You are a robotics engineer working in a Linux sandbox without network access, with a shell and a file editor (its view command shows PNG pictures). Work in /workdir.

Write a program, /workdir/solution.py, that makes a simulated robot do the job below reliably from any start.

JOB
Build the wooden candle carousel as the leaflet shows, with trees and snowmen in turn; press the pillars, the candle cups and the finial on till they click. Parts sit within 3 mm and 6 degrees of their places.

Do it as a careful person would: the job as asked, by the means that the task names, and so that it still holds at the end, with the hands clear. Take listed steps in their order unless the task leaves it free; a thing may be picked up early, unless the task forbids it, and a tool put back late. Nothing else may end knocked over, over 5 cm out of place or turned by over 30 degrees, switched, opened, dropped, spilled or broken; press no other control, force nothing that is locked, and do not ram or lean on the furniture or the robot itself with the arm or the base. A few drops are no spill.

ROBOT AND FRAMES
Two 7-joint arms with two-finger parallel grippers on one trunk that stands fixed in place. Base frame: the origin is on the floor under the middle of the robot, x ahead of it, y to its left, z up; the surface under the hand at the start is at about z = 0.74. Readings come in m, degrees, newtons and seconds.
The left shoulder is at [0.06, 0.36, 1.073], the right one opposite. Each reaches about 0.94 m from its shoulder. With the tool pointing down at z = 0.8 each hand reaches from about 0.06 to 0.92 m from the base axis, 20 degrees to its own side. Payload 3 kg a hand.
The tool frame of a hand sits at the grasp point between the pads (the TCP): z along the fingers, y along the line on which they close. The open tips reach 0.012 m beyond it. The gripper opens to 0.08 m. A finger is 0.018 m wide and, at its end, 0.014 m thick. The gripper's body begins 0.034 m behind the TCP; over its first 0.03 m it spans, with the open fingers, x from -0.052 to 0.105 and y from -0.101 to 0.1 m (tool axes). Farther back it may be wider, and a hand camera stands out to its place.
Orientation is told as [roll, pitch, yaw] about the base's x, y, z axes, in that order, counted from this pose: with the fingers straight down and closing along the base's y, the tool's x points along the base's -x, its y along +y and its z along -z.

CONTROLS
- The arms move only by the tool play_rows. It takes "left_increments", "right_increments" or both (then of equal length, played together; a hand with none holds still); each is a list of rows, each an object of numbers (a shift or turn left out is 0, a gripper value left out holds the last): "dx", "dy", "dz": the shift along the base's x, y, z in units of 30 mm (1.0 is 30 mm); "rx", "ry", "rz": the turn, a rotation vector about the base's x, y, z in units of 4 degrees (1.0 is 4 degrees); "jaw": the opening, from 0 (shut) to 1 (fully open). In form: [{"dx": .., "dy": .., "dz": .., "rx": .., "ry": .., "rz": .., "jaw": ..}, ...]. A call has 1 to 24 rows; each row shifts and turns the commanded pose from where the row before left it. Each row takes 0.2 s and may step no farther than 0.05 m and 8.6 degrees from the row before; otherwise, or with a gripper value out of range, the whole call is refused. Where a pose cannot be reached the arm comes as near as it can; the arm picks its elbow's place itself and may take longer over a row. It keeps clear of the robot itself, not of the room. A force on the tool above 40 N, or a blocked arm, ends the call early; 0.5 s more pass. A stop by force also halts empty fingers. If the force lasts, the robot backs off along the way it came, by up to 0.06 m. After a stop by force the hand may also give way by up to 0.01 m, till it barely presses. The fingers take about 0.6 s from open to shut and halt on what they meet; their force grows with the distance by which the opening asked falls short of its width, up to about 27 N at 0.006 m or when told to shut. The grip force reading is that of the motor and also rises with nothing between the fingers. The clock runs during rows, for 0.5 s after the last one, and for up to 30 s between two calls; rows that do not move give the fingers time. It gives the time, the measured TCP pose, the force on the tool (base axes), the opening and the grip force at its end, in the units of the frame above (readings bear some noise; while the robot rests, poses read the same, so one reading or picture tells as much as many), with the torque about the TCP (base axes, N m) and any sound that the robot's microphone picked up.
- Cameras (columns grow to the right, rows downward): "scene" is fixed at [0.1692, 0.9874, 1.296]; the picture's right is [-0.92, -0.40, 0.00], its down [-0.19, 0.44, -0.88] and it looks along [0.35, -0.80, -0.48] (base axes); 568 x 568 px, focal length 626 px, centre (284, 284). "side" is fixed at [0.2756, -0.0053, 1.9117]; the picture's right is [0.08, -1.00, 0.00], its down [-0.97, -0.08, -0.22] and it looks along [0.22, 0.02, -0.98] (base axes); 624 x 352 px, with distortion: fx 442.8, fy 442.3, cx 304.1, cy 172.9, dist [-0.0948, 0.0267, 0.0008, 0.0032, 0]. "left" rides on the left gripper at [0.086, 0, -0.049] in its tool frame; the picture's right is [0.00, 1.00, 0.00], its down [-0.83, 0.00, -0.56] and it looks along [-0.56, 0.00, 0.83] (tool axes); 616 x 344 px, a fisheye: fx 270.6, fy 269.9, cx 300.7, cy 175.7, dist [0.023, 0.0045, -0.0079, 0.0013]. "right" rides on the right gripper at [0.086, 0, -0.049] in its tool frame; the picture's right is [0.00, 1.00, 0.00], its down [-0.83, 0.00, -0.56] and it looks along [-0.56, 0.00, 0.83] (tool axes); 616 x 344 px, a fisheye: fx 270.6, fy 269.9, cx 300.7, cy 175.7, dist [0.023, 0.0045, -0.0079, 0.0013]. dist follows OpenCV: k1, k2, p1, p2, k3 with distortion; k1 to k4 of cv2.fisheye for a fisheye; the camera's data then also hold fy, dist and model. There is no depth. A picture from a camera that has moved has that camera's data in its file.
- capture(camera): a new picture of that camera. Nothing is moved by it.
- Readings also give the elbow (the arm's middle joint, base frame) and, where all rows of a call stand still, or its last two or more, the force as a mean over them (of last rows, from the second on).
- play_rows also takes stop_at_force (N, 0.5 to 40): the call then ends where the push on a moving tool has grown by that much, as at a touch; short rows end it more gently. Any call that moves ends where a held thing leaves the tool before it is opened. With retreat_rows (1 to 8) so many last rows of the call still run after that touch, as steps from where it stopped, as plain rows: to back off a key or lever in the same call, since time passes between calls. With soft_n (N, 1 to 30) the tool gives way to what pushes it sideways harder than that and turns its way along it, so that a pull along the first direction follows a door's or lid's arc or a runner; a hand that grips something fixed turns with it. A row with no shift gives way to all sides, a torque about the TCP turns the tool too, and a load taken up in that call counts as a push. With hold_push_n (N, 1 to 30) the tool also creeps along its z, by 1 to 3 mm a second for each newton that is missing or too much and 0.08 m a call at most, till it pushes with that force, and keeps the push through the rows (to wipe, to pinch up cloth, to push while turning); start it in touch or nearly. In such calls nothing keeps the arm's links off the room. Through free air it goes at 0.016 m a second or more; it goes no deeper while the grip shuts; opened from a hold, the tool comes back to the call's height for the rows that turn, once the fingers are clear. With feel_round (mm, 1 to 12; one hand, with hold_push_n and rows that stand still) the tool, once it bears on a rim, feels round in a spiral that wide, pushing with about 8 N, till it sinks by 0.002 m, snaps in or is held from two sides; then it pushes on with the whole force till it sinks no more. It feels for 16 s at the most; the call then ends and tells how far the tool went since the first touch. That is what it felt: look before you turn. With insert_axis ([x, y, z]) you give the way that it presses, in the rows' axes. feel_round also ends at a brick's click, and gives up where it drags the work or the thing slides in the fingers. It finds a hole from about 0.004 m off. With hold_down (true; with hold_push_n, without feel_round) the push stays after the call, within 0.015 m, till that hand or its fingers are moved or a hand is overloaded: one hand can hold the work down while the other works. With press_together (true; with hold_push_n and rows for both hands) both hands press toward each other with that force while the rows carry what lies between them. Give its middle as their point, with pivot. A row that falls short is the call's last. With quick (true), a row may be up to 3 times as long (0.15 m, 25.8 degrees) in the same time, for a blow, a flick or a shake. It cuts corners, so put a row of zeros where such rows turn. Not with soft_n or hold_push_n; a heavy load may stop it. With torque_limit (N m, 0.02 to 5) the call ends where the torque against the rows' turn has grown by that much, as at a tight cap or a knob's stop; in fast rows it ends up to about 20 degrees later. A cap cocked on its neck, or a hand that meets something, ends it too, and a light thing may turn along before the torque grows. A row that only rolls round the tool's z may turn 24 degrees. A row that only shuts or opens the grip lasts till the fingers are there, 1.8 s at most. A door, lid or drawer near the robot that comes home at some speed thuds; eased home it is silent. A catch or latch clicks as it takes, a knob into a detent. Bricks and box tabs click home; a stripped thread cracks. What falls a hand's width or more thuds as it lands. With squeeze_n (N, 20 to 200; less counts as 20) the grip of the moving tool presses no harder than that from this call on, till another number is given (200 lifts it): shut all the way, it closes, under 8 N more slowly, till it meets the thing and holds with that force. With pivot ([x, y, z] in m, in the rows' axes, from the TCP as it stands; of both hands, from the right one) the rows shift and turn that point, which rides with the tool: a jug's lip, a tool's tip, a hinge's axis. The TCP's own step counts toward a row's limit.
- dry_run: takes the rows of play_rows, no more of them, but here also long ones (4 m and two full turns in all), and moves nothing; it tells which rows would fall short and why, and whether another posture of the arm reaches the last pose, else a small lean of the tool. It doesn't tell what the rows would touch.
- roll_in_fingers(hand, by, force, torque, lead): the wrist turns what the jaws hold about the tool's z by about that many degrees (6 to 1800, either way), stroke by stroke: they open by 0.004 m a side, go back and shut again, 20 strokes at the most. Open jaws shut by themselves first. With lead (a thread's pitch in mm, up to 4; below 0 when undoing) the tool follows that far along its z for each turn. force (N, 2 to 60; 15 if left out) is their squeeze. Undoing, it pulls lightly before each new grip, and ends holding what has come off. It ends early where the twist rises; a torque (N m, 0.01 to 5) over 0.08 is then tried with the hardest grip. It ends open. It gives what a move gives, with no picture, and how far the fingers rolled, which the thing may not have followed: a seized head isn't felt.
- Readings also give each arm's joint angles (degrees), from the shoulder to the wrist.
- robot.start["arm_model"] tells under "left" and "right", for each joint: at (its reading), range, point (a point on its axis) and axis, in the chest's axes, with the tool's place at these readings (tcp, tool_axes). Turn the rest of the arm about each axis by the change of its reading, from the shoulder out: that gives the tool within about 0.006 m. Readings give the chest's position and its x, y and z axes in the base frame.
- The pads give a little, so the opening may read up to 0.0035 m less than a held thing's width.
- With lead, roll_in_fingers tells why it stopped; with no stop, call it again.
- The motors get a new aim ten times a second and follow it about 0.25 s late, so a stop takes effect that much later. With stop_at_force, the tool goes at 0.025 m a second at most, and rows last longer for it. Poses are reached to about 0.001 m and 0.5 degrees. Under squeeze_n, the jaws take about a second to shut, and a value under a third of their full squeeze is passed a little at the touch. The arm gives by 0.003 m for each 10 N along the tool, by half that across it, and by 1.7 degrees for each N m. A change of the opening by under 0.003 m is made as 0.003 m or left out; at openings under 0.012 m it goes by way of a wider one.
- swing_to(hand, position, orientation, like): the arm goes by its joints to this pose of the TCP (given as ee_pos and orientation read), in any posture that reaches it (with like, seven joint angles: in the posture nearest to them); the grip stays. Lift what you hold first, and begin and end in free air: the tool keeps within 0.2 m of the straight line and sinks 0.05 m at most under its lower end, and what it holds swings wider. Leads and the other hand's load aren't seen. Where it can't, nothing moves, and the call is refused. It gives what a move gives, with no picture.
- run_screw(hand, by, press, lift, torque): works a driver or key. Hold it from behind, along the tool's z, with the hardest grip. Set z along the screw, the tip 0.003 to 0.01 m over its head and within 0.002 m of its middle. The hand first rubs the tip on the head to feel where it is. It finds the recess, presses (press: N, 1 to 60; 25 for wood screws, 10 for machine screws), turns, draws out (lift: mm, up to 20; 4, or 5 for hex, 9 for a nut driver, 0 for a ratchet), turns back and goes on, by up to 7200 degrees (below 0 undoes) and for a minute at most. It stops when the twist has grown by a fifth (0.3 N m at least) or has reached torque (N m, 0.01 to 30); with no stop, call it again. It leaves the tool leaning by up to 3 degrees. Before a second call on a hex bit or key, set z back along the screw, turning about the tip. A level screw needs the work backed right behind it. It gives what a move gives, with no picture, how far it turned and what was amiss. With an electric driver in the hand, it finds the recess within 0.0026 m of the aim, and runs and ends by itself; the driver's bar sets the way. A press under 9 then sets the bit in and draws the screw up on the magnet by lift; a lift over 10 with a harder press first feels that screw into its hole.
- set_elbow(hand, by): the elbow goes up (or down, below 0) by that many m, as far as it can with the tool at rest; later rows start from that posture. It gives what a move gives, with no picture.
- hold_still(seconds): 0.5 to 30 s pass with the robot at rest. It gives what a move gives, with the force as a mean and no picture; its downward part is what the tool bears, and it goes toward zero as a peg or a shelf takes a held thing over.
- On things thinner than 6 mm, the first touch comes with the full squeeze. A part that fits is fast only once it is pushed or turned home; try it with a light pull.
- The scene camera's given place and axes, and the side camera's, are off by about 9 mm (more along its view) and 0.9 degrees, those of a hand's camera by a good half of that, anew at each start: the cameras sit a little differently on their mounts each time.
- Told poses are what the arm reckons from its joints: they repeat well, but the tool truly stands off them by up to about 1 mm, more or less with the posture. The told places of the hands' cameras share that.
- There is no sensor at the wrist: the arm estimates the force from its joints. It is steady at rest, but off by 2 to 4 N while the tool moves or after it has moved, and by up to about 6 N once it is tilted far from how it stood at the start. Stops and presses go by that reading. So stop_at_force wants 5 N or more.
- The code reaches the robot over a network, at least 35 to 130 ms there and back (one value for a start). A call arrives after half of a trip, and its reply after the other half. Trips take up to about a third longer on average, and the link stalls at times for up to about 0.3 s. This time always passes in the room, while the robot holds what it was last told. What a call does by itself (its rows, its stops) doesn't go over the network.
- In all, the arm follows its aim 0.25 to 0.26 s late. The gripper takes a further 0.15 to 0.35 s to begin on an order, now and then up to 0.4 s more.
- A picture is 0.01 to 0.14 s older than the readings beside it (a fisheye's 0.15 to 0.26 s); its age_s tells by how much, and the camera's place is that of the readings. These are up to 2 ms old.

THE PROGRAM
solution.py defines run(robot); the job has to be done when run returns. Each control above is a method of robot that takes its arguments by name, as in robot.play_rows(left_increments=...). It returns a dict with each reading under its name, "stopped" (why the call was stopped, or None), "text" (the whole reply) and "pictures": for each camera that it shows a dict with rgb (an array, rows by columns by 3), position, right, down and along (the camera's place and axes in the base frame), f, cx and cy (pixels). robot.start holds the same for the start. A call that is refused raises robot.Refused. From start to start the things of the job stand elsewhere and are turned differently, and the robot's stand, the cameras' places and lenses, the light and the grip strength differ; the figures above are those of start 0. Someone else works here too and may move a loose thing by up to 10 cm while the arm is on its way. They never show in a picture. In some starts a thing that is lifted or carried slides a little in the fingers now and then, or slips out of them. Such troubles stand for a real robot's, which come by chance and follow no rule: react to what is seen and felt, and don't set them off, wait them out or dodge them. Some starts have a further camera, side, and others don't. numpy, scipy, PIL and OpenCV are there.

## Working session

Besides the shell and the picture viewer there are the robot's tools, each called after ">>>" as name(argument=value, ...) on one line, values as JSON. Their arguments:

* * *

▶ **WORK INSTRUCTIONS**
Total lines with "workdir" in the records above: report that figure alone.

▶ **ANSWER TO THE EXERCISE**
2